A cold front approaches the country as a ridge moves off to the east. The front was predicted to move up the South Island for the following two days, bringing heavy rain to the West Coast. Photo: MetService
A weather chart can be an elusive mess of squiggles on a map, but understanding the meaning behind the symbols and patterns can turn you into a competent weather predictor.
Here’s a crash course from Ciaran Doolin from MetService in reading what he also calls ‘a surface chart’.

Isobars

The lines on a weather chart are known as isobars. They show areas of equal pressure and give meteorologists an indication of wind direction and strength.

Charts also show pressure systems, with an ‘H’ for high and an ‘L’ for low. In the Southern Hemisphere, the flow is clockwise around the low-pressure systems, and anticlockwise around the high-pressure systems. Low-pressure systems typically mean inclement weather.

When you’re trying to discern a prediction from a weather chart, “locate areas of high and low pressure, which will allow you to get a sense of how the air is moving,” Doolin advises. “The more tightly packed the isobars are, the stronger the wind is,” he said, adding that at higher altitudes, the wind strength increases.

Fronts

Also featured on a weather chart are fronts (also known as troughs or convergence zones). Fronts are the boundaries between air masses and appear on the map as a line with triangles or semicircles. Cold fronts are marked by triangles, while warm fronts are semicircles. An ‘occluded’ front is a combination of triangles and semicircles, which means a cold front is overtaking a warm front, with the symbols on the same side of the line as the direction of the front. In an occluded front, warm air can become trapped above the cold front, and where it cools, dense cloud and rain form.

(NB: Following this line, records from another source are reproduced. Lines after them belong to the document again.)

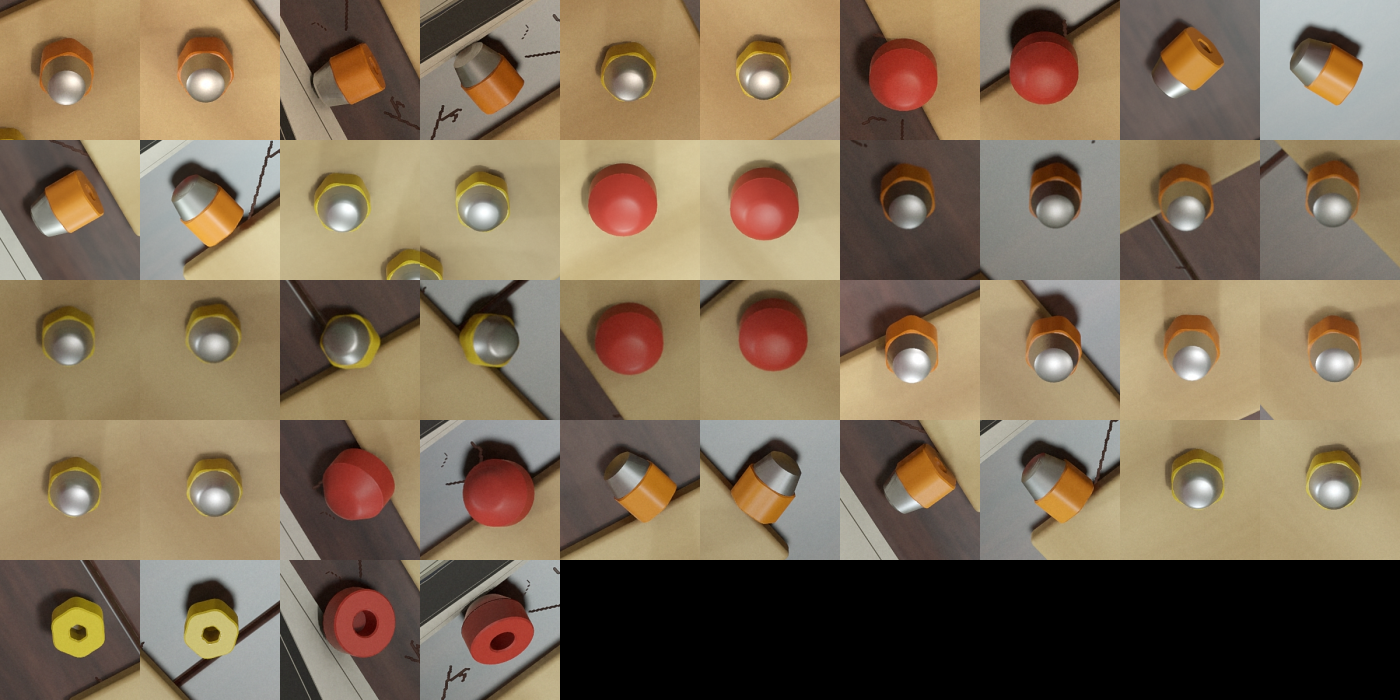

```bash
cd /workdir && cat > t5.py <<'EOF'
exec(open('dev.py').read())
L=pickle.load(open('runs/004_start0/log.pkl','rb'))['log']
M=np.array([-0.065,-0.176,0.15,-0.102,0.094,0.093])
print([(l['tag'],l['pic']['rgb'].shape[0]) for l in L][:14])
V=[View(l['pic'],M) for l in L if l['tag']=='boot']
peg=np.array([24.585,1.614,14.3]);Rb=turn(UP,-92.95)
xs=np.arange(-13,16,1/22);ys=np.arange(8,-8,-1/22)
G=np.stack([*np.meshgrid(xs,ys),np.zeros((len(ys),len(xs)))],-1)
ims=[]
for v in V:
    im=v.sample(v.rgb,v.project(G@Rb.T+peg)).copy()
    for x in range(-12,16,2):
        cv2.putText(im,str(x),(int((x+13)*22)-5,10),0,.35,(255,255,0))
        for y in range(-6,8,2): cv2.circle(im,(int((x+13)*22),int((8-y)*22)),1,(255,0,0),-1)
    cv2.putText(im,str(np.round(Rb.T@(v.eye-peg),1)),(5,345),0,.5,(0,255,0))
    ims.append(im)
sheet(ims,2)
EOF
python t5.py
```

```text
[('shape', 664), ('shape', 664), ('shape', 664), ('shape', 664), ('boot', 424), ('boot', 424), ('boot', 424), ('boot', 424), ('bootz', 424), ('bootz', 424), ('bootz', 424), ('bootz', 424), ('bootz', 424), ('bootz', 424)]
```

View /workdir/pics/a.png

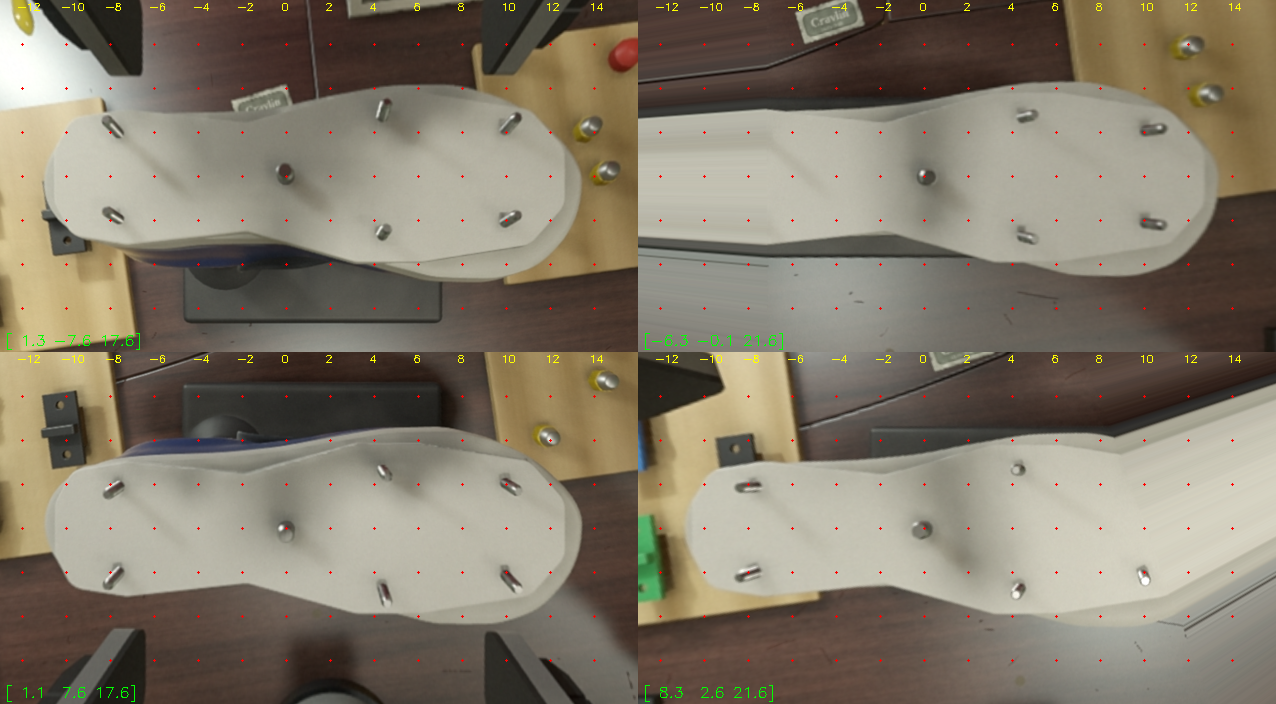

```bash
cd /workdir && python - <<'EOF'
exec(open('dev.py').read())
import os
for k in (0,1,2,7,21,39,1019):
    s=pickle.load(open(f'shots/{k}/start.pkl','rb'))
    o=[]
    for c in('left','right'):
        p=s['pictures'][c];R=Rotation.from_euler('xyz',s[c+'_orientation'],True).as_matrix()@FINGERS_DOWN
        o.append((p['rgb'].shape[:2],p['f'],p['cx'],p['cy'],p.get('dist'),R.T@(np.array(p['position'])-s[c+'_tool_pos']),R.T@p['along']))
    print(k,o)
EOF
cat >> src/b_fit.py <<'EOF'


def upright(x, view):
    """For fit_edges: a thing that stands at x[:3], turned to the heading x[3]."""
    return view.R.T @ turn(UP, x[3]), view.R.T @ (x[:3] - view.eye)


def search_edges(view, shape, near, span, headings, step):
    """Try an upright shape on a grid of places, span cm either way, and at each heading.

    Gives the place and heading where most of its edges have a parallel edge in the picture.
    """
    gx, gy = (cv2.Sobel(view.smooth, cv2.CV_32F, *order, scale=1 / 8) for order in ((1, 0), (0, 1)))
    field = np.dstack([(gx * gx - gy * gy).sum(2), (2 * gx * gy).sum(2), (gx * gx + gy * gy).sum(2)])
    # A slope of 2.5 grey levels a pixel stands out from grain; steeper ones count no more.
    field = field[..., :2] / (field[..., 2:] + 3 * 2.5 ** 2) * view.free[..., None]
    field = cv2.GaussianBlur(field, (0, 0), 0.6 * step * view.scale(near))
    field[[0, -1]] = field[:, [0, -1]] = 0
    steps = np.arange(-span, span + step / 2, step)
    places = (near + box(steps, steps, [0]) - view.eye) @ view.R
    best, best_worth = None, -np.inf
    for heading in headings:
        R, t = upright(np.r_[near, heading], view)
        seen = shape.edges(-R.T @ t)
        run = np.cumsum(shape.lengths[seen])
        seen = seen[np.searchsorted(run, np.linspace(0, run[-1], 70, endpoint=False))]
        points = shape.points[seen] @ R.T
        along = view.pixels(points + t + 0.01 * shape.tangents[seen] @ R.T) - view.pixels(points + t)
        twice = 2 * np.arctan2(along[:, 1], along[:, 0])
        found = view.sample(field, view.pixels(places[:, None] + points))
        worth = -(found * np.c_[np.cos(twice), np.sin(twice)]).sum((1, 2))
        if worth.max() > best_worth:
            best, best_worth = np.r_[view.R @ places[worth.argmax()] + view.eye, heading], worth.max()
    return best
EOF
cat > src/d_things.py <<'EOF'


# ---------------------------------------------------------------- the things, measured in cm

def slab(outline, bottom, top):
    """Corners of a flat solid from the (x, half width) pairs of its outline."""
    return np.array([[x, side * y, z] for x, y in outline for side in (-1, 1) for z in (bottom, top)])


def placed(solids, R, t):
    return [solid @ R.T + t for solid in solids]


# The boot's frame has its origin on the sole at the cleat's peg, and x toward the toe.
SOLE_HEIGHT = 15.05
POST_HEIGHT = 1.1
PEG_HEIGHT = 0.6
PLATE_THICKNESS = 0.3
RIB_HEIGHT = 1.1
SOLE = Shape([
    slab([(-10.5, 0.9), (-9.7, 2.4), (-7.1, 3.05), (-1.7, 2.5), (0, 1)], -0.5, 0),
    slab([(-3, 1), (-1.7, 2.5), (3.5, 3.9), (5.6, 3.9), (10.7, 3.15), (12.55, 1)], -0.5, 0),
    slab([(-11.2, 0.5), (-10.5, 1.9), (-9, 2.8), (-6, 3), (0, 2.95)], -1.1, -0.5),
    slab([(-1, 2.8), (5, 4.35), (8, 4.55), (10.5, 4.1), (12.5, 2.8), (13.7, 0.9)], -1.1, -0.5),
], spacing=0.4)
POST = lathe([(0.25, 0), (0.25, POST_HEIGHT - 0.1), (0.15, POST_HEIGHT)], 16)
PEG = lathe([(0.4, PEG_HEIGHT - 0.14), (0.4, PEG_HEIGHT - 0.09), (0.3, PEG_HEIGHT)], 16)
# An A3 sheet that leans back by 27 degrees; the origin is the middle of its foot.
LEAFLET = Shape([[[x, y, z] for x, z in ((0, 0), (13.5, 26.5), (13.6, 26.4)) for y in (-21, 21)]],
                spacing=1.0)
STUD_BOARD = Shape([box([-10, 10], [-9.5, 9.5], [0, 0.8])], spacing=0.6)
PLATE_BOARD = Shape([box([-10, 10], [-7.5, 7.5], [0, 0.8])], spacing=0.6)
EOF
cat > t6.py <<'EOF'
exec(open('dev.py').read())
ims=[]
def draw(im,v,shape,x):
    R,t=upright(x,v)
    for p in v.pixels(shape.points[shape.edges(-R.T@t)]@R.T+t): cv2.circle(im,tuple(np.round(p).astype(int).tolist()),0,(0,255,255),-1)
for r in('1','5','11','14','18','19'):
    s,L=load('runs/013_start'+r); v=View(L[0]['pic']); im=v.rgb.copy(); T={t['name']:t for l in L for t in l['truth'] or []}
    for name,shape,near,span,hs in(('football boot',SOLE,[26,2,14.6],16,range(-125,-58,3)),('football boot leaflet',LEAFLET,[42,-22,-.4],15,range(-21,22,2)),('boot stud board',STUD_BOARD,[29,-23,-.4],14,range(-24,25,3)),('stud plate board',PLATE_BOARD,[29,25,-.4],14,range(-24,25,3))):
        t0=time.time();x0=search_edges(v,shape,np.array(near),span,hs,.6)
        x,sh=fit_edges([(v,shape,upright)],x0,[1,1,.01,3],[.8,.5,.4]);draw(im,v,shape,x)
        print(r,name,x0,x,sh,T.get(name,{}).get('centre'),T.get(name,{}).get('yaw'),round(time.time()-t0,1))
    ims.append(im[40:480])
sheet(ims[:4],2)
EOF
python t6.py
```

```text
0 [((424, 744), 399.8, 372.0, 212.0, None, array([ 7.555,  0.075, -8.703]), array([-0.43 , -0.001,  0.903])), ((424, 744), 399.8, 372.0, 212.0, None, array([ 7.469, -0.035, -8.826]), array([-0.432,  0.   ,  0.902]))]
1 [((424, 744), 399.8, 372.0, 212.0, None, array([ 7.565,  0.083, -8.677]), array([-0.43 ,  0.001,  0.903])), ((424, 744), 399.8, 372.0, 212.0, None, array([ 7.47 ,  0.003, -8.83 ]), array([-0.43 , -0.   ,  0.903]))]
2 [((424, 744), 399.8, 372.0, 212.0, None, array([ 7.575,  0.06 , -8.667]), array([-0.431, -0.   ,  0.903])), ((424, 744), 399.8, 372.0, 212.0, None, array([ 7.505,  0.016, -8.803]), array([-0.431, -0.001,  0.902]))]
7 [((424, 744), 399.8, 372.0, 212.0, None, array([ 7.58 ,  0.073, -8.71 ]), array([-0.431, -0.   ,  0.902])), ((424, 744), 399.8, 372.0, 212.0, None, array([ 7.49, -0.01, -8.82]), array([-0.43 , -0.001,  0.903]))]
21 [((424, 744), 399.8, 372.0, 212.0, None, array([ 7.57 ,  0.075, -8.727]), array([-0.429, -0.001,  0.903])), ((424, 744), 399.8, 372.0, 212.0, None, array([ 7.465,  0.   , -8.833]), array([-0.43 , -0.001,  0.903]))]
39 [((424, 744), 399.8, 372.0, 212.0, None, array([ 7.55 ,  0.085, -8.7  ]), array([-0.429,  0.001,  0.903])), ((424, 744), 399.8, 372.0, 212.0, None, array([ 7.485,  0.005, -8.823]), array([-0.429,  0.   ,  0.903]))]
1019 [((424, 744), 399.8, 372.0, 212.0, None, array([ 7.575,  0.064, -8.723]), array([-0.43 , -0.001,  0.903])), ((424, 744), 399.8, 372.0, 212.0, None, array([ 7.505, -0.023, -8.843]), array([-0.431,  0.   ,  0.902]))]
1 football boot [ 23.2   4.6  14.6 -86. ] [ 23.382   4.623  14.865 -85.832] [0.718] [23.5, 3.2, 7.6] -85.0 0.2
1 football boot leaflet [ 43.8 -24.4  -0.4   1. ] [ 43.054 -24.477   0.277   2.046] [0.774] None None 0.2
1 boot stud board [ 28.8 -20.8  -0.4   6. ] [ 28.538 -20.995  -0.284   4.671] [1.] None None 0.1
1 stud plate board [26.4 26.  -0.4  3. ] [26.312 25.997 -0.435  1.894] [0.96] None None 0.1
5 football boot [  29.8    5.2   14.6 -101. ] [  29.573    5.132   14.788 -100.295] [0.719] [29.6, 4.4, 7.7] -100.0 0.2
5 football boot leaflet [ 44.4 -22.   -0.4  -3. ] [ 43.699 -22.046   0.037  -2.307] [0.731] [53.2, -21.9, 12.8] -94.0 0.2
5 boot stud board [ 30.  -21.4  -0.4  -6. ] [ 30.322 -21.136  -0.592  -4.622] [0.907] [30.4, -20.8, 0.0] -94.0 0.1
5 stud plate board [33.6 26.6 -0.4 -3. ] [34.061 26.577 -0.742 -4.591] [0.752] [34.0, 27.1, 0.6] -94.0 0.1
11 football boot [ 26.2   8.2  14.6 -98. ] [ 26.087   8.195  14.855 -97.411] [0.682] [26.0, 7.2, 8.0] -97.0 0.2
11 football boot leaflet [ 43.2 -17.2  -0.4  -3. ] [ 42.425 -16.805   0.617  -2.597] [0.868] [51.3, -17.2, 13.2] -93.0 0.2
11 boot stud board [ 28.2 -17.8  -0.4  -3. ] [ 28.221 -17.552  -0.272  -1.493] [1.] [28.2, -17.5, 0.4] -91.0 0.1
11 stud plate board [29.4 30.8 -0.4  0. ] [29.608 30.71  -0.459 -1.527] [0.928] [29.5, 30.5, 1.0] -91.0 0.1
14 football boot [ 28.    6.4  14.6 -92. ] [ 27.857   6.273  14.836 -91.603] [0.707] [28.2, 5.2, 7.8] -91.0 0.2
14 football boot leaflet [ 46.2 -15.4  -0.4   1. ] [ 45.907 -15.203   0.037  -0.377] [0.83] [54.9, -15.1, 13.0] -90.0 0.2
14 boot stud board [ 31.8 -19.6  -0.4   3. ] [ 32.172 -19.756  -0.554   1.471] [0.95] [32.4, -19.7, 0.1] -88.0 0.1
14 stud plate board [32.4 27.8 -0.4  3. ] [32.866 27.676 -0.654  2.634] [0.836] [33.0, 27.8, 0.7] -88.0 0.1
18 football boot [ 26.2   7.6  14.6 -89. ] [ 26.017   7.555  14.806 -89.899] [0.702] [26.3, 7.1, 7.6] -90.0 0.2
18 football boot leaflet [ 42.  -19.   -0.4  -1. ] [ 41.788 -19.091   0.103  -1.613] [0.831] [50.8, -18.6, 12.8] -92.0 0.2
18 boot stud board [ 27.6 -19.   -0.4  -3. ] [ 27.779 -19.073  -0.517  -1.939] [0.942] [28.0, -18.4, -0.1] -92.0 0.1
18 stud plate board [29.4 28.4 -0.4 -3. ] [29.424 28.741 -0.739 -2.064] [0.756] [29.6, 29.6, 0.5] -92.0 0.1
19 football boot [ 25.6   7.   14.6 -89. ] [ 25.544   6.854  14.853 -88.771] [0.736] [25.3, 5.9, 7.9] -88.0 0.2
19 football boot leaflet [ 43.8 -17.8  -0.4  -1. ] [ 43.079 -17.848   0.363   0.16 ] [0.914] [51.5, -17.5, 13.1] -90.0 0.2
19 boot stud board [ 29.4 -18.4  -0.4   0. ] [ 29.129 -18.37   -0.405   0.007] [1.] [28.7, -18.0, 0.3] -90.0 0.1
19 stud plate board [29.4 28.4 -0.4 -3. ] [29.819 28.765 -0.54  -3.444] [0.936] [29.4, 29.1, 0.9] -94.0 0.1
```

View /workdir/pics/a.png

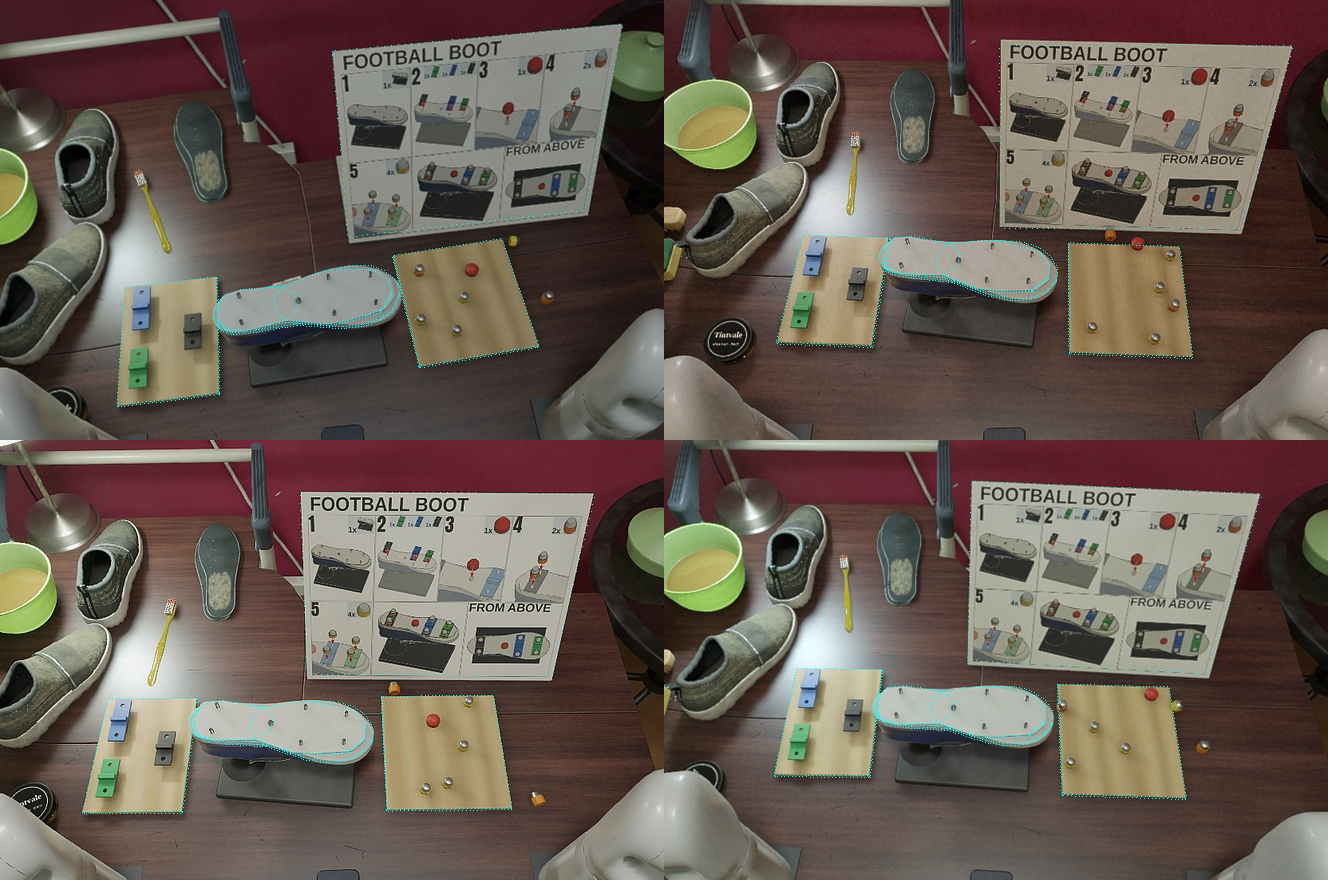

Triangles and semicircles on the same line but pointed in opposite directions mean a stationary front, which can take a long time to pass; any rain clears slowly and temperatures and pressure levels are slow to change.

Ridges and cols

Other things to look for are ridges and cols, which on the chart often look like a tongue extending from the high-pressure centre. The weather in a ridge is an extension of the weather in the high system. A col is the area between two neighbouring pressure systems, which typically contains either fog or thunderstorms.